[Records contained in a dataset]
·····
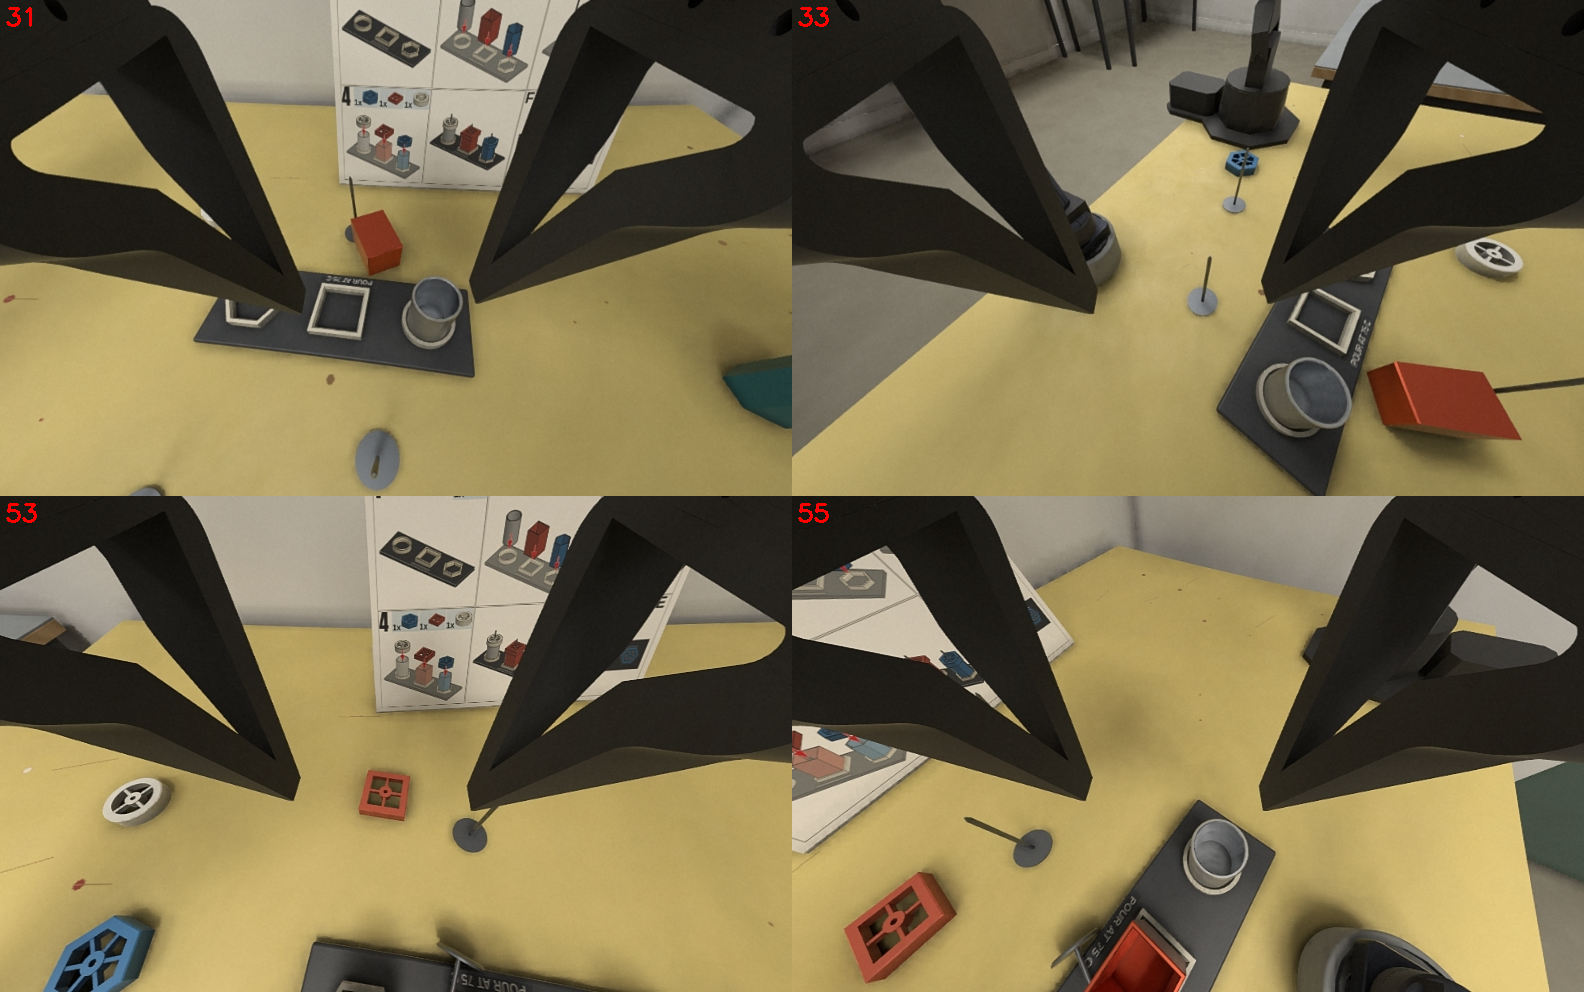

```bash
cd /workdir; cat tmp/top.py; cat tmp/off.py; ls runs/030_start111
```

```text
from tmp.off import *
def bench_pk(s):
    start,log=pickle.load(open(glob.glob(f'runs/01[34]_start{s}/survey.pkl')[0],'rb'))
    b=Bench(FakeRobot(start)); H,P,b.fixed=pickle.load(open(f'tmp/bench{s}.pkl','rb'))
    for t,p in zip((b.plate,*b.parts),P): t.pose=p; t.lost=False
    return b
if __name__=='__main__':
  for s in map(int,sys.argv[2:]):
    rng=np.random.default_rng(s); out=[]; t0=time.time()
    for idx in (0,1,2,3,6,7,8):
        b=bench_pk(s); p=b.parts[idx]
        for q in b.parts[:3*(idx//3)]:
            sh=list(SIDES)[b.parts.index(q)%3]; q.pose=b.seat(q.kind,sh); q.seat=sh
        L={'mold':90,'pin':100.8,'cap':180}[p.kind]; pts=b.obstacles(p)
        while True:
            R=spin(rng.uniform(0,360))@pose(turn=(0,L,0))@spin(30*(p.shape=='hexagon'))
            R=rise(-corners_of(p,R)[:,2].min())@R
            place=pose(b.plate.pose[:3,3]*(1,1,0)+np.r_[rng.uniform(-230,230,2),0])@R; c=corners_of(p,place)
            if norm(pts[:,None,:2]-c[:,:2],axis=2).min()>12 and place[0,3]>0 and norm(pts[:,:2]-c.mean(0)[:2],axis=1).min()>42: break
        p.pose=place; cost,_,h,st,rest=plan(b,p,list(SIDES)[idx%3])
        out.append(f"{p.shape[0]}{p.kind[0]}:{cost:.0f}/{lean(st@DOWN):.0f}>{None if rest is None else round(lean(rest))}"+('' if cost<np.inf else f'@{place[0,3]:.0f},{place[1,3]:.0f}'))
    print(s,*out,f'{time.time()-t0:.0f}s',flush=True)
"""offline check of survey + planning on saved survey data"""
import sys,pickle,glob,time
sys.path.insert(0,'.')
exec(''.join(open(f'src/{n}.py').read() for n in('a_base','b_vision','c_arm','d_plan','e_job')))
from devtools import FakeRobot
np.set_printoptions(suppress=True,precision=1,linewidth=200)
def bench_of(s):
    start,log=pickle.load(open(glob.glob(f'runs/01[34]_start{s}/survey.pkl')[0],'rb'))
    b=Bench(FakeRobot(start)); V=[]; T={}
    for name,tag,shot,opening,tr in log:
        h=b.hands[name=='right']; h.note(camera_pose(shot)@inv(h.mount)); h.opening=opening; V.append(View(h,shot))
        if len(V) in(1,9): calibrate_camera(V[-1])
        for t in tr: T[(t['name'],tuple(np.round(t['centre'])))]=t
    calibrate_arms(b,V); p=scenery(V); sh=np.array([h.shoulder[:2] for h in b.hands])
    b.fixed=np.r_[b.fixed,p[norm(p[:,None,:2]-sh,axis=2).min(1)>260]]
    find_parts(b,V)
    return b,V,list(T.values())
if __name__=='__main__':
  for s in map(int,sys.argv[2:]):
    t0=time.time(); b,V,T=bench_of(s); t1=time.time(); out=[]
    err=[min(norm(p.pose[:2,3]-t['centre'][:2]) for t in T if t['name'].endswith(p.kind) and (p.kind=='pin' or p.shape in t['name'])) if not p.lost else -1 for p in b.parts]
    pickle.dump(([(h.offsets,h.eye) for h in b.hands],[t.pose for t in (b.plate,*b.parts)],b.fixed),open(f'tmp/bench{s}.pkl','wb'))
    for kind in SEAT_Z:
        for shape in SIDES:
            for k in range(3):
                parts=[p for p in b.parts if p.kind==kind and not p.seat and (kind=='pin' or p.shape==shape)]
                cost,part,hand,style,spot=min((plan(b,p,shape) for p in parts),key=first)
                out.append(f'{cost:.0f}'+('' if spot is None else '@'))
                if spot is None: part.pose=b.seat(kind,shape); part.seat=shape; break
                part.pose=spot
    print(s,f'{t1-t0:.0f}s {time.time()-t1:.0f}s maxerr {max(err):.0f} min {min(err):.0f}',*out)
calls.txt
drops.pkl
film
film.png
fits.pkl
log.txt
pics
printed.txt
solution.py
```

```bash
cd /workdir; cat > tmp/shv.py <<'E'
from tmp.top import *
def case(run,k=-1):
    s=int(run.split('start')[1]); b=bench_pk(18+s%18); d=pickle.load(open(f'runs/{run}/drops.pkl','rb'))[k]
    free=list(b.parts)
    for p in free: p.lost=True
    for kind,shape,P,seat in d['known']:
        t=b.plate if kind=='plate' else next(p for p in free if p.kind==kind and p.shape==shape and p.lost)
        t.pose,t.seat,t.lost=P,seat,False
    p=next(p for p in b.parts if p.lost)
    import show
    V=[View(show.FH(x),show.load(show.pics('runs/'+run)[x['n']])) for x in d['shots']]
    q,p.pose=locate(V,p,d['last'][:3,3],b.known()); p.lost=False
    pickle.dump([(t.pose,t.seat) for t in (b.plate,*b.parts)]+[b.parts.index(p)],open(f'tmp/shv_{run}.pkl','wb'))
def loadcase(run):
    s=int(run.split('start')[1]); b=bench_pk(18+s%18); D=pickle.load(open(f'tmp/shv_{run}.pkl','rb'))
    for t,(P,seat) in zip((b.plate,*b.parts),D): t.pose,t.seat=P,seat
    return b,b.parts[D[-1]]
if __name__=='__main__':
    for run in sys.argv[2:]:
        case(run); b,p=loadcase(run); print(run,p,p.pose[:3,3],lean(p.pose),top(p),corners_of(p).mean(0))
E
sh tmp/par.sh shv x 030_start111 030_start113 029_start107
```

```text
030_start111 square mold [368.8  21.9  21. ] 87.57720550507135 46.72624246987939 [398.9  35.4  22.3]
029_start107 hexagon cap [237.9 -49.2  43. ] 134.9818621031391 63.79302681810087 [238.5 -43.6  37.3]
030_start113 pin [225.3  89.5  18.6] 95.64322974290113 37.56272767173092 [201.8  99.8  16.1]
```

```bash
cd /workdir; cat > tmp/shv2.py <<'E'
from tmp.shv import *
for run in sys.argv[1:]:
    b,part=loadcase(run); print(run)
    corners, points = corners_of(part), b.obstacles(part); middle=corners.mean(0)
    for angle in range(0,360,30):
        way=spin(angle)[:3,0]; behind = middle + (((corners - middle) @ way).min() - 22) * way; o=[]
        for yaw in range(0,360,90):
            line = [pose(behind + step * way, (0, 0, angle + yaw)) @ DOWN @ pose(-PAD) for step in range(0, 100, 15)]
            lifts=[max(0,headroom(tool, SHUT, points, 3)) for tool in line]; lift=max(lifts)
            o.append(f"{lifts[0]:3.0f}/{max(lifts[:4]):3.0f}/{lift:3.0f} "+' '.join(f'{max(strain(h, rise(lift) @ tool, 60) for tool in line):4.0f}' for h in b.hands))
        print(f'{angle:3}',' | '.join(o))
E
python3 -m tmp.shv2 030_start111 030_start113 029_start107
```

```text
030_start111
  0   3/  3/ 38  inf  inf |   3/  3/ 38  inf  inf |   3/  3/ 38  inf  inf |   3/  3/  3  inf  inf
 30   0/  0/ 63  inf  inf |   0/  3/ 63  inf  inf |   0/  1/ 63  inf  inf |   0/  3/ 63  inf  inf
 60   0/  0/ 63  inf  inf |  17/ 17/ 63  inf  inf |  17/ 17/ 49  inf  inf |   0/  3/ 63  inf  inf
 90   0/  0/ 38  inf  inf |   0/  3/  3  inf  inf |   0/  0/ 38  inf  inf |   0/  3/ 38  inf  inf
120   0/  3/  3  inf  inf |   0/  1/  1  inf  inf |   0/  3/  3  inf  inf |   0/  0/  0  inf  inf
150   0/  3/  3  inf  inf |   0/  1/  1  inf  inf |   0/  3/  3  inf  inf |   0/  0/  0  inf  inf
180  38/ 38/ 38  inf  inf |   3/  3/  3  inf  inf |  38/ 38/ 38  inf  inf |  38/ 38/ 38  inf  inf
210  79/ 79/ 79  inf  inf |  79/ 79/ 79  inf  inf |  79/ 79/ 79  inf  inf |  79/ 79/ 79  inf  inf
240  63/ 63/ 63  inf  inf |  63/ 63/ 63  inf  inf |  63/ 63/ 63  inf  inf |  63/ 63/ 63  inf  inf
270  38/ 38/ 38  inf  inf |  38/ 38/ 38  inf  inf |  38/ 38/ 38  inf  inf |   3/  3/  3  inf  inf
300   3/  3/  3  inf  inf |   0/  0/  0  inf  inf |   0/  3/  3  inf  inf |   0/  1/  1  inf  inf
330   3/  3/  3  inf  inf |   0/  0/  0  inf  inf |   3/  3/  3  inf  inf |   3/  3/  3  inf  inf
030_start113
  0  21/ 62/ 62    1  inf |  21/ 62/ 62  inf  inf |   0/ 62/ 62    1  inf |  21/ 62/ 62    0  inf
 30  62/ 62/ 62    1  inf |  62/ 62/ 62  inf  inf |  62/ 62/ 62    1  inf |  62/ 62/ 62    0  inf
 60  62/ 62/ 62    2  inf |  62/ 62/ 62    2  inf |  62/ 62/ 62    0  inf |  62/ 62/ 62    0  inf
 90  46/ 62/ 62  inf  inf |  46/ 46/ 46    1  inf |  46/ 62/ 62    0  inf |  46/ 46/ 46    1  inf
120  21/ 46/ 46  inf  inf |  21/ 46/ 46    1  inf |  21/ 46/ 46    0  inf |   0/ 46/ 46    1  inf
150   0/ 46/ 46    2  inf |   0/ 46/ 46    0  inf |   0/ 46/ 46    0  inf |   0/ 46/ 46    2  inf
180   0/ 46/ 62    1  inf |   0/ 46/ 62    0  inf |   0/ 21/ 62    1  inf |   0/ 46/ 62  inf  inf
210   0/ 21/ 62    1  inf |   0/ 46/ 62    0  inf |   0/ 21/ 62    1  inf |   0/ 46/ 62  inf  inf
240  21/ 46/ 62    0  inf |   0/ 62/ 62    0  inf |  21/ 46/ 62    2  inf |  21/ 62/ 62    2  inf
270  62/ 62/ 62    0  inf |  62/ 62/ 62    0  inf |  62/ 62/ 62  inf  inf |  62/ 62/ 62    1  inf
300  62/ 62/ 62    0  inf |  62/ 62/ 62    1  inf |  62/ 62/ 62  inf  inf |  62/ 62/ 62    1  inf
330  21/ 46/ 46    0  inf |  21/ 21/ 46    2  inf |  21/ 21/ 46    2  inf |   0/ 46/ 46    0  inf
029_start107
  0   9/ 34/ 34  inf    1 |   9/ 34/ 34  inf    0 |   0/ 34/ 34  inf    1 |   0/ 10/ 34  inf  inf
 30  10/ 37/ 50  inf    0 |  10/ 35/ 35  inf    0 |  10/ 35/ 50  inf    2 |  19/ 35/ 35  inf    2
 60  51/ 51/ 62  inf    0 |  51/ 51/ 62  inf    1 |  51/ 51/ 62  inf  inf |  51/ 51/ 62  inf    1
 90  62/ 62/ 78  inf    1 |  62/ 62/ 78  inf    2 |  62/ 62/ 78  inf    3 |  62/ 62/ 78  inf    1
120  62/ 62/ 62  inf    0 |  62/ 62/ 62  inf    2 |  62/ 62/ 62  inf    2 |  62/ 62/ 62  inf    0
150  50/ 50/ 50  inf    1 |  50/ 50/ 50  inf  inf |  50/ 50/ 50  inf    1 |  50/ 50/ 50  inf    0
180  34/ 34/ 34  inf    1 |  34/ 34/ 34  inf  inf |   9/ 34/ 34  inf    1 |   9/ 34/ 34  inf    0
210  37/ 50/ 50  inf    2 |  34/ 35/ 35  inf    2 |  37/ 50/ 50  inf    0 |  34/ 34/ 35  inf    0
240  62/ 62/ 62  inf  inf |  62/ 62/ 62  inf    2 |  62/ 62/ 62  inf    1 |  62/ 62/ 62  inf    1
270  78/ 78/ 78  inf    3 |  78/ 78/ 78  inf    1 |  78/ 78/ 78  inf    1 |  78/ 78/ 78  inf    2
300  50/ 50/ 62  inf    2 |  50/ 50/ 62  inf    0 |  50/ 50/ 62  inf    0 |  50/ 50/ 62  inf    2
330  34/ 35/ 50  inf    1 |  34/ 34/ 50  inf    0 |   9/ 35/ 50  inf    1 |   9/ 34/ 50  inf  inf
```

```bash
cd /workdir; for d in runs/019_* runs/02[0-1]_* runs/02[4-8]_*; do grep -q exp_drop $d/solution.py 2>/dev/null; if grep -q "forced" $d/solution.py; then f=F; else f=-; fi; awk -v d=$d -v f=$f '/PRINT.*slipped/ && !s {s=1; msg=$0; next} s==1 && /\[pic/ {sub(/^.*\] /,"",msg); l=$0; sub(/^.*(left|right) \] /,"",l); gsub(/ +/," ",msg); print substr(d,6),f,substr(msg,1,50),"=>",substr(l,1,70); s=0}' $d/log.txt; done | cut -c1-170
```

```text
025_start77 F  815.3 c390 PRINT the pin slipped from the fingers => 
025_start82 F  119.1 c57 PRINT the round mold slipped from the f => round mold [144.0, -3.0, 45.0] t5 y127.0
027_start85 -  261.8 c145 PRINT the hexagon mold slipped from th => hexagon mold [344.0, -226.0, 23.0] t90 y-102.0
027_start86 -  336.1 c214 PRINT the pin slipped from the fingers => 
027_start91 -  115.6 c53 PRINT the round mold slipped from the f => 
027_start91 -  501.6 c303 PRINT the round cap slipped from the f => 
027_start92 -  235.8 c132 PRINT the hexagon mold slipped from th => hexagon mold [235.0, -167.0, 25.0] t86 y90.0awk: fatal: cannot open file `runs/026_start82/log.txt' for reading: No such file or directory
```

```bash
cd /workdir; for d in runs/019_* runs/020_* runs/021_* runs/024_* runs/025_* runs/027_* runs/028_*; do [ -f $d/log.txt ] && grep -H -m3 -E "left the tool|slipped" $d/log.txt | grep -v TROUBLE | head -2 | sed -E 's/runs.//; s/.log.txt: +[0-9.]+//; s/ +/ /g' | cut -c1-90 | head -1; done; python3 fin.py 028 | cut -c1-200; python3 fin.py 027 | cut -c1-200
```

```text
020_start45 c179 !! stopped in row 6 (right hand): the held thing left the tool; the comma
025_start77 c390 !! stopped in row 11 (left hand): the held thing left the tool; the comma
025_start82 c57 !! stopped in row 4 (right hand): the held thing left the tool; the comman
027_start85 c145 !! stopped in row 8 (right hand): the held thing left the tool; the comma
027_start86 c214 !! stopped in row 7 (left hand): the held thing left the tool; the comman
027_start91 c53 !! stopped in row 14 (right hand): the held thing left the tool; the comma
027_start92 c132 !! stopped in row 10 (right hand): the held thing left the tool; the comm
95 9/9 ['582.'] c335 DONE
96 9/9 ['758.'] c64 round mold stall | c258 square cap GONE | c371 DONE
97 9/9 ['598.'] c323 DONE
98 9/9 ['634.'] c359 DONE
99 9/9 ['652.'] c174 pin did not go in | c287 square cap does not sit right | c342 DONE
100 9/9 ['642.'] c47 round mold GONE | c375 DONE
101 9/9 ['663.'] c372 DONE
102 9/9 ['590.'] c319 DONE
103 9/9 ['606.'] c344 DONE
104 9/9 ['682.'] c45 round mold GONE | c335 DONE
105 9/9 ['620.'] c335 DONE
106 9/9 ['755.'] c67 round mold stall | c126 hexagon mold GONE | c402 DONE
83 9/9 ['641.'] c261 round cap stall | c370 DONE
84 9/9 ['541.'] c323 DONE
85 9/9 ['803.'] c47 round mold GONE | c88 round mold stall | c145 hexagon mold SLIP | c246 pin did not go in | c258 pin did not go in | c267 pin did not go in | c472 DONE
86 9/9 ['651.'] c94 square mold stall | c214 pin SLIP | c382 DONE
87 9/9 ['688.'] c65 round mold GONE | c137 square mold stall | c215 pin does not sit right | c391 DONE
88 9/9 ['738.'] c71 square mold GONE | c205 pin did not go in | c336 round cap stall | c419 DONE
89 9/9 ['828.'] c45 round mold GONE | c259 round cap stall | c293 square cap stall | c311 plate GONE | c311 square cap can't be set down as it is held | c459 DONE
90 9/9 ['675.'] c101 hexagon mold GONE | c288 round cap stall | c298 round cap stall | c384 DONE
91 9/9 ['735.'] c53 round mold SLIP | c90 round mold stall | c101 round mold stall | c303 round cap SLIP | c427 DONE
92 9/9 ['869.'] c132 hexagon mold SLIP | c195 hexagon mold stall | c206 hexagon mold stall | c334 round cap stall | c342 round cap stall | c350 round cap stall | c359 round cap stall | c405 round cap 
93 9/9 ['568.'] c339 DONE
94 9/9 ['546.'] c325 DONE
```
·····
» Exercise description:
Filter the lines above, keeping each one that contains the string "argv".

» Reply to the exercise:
  for s in map(int,sys.argv[2:]):
  for s in map(int,sys.argv[2:]):
    for run in sys.argv[2:]:
for run in sys.argv[1:]:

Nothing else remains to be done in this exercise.